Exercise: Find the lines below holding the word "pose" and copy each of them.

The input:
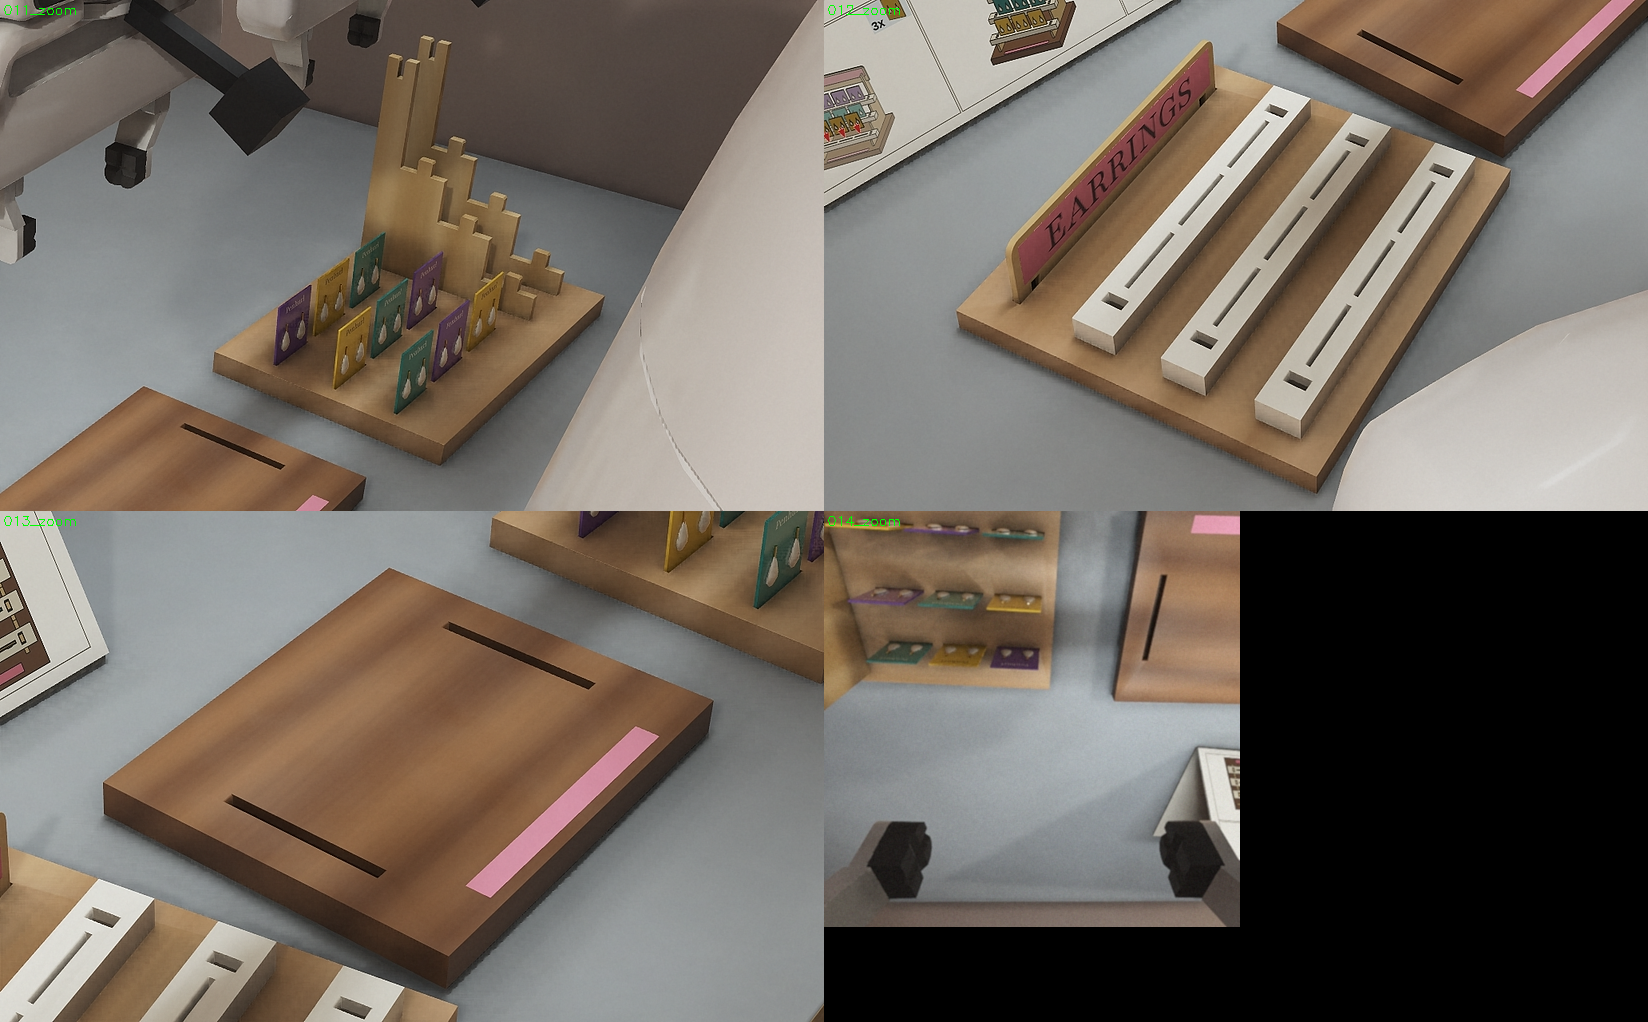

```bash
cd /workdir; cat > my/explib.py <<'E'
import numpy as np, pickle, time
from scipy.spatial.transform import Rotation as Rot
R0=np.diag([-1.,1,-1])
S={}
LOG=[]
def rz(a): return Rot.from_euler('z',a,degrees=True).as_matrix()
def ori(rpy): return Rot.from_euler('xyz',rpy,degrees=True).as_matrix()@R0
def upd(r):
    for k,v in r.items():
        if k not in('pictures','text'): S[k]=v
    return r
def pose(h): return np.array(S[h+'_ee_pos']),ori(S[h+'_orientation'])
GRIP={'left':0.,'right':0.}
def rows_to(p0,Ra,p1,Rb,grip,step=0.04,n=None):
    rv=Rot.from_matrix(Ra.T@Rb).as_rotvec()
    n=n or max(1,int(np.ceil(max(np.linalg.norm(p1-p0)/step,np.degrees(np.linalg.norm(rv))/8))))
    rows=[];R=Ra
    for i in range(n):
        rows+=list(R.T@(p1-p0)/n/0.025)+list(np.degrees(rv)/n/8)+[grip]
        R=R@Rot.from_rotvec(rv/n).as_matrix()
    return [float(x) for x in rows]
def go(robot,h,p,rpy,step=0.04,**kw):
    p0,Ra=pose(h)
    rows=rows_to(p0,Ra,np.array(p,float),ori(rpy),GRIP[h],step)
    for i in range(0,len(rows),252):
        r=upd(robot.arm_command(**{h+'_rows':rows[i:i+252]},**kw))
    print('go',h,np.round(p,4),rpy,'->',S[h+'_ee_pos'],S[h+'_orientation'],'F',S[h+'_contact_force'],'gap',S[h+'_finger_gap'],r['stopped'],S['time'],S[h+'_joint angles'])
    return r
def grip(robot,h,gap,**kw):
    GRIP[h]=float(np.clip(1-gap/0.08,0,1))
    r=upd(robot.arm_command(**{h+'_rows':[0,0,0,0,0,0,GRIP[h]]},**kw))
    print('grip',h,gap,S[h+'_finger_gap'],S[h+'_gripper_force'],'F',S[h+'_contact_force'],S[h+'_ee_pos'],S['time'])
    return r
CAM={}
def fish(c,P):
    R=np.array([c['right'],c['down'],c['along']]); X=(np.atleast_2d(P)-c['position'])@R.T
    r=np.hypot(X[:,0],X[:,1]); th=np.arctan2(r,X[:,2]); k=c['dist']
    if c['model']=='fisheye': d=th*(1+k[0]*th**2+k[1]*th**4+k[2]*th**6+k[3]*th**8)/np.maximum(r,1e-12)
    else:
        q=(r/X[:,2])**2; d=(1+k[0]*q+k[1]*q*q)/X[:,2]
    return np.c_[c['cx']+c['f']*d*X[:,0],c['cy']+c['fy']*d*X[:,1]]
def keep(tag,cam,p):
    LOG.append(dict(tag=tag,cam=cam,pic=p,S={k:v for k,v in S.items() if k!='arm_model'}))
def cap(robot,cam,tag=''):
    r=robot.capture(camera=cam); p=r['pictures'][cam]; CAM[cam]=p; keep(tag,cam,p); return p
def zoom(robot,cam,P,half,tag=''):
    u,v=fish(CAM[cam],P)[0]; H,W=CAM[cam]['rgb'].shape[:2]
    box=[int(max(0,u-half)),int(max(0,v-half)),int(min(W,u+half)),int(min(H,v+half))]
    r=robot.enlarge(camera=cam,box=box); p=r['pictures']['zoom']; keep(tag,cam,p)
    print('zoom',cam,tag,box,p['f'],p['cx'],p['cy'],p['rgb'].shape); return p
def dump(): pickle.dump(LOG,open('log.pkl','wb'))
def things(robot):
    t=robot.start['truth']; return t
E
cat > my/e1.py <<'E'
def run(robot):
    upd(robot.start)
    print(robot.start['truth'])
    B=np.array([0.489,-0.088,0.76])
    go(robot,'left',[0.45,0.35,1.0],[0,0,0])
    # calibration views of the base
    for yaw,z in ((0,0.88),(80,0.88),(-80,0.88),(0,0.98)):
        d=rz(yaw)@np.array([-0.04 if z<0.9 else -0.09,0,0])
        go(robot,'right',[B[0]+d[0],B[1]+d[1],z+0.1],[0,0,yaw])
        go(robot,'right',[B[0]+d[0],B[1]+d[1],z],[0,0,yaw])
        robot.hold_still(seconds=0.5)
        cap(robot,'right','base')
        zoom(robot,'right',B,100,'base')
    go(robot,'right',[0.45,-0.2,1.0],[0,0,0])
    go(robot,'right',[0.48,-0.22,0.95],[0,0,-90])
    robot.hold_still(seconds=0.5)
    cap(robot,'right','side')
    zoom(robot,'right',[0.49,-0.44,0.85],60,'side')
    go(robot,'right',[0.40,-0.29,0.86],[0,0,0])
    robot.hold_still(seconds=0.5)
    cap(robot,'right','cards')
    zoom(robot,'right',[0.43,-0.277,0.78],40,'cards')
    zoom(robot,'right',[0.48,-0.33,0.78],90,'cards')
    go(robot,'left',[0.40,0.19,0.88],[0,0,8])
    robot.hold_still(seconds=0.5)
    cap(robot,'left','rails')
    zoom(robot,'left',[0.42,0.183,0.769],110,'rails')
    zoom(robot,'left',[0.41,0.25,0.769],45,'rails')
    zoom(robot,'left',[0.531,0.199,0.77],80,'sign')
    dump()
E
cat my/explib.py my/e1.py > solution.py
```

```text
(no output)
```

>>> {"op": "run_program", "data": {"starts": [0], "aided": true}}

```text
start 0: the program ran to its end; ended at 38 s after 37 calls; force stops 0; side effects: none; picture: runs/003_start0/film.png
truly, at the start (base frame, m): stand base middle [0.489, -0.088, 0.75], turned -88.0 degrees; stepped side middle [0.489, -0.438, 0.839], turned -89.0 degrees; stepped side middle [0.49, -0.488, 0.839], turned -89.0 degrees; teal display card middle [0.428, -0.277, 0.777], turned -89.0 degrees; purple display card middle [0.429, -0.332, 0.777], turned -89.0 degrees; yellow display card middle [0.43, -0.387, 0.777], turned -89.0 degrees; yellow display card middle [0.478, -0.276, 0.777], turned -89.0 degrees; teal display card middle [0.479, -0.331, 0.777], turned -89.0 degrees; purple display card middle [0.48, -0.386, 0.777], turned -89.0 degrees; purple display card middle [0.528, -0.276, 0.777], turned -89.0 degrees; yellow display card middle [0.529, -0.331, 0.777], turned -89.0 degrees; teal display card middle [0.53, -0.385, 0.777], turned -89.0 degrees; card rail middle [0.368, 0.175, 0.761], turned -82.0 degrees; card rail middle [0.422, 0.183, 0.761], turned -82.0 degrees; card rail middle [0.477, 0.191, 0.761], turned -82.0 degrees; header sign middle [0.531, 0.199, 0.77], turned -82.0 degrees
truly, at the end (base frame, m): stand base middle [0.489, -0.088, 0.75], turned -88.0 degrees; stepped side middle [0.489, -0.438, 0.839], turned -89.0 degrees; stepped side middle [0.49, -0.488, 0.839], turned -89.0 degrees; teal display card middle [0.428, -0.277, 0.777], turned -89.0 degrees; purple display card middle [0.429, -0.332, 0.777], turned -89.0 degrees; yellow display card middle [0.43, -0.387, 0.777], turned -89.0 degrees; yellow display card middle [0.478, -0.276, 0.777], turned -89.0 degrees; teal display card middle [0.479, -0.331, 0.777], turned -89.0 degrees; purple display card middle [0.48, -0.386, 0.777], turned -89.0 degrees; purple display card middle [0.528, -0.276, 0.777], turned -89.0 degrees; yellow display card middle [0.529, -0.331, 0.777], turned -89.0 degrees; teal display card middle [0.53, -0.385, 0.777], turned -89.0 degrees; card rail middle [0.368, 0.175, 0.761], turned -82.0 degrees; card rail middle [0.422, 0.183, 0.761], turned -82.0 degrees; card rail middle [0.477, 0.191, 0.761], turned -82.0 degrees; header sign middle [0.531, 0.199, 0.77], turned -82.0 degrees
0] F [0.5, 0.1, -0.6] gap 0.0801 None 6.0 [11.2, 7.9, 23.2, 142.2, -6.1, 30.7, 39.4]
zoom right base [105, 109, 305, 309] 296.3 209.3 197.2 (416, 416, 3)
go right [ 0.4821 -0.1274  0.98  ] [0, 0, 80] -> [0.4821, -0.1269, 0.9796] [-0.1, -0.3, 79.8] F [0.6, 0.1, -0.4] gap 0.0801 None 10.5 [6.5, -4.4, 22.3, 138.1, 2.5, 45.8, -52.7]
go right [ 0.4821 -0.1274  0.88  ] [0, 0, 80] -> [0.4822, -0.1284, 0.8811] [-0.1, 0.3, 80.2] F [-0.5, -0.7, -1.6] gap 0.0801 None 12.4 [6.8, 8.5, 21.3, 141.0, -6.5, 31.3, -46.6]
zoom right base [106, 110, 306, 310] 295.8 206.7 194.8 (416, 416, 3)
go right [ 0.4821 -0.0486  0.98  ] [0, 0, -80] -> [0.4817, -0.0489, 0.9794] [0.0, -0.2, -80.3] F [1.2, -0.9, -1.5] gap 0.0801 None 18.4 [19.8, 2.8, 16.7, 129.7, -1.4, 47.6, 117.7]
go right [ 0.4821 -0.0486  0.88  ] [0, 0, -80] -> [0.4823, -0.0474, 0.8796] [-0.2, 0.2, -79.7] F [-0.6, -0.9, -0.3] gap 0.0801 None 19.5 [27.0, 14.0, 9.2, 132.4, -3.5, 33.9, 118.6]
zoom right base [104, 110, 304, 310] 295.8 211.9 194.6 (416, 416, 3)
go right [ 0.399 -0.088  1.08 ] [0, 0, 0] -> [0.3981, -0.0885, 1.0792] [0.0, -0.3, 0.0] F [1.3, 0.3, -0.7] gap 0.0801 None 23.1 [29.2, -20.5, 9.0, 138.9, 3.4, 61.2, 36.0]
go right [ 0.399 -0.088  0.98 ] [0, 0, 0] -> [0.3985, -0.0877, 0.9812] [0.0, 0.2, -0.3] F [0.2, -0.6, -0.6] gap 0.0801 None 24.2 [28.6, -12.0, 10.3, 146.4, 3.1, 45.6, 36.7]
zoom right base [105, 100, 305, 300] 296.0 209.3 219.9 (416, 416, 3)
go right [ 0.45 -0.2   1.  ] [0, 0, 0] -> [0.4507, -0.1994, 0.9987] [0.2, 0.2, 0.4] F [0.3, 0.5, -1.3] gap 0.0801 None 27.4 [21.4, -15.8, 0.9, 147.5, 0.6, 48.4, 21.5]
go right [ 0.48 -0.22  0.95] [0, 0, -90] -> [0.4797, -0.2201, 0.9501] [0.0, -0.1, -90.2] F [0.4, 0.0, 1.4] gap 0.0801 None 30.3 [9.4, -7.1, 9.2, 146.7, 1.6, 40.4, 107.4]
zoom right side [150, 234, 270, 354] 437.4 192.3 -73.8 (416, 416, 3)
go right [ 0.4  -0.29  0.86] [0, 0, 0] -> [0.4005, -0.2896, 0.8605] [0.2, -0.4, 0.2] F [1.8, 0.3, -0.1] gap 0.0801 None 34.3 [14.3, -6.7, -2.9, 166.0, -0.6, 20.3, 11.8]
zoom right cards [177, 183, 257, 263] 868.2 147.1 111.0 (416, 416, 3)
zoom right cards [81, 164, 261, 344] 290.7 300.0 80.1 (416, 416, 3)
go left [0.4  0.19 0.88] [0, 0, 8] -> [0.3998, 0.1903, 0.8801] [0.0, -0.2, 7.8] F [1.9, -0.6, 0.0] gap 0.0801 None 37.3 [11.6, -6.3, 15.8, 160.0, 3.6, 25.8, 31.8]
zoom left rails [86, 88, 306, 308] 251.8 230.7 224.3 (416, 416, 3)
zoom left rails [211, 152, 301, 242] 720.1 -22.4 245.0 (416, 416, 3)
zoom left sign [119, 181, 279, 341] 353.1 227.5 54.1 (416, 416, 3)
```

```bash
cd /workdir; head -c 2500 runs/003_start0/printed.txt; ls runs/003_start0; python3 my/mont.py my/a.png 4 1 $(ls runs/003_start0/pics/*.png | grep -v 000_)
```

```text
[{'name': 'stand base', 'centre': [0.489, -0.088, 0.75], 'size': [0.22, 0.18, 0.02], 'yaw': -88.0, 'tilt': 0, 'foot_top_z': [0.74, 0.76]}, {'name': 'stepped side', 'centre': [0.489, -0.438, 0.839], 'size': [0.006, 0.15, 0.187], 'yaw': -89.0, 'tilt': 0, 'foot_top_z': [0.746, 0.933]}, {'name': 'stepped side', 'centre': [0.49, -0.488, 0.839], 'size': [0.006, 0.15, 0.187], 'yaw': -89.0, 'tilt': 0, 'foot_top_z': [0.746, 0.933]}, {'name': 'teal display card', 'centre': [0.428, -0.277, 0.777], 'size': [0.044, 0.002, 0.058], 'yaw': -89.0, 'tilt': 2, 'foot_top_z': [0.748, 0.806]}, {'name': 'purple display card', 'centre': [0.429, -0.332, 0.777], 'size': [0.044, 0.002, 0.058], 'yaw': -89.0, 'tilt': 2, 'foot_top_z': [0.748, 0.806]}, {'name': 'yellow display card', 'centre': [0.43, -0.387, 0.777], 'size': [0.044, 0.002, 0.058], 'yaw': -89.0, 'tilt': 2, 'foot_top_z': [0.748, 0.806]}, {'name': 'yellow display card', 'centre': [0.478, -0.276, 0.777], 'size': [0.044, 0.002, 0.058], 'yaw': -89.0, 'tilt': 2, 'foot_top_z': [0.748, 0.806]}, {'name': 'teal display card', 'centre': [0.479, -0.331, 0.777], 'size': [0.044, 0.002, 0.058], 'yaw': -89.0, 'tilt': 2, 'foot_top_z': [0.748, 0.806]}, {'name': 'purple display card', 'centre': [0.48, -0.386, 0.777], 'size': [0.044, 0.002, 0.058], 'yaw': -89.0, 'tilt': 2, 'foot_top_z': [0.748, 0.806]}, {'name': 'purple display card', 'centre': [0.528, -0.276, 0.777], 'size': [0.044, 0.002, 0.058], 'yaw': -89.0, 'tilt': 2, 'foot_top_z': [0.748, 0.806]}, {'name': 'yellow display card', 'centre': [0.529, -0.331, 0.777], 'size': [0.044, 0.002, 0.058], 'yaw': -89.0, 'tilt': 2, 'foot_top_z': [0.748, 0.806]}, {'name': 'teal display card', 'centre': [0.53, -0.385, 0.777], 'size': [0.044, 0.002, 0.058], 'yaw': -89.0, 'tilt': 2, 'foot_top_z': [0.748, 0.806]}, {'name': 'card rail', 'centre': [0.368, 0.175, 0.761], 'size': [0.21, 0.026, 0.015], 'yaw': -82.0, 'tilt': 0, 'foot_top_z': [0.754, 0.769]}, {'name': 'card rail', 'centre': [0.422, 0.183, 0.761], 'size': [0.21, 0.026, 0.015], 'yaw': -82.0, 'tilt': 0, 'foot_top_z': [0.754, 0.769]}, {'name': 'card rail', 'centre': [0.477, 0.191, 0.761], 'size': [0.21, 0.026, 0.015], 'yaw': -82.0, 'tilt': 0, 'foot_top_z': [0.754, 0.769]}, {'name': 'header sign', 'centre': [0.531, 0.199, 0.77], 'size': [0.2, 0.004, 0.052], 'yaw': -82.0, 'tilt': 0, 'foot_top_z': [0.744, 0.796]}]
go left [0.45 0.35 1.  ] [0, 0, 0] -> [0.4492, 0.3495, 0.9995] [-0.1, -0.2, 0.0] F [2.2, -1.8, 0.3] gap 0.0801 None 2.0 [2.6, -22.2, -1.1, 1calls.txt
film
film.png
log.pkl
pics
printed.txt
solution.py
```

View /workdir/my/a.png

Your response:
def pose(h): return np.array(S[h+'_ee_pos']),ori(S[h+'_orientation'])
    p0,Ra=pose(h)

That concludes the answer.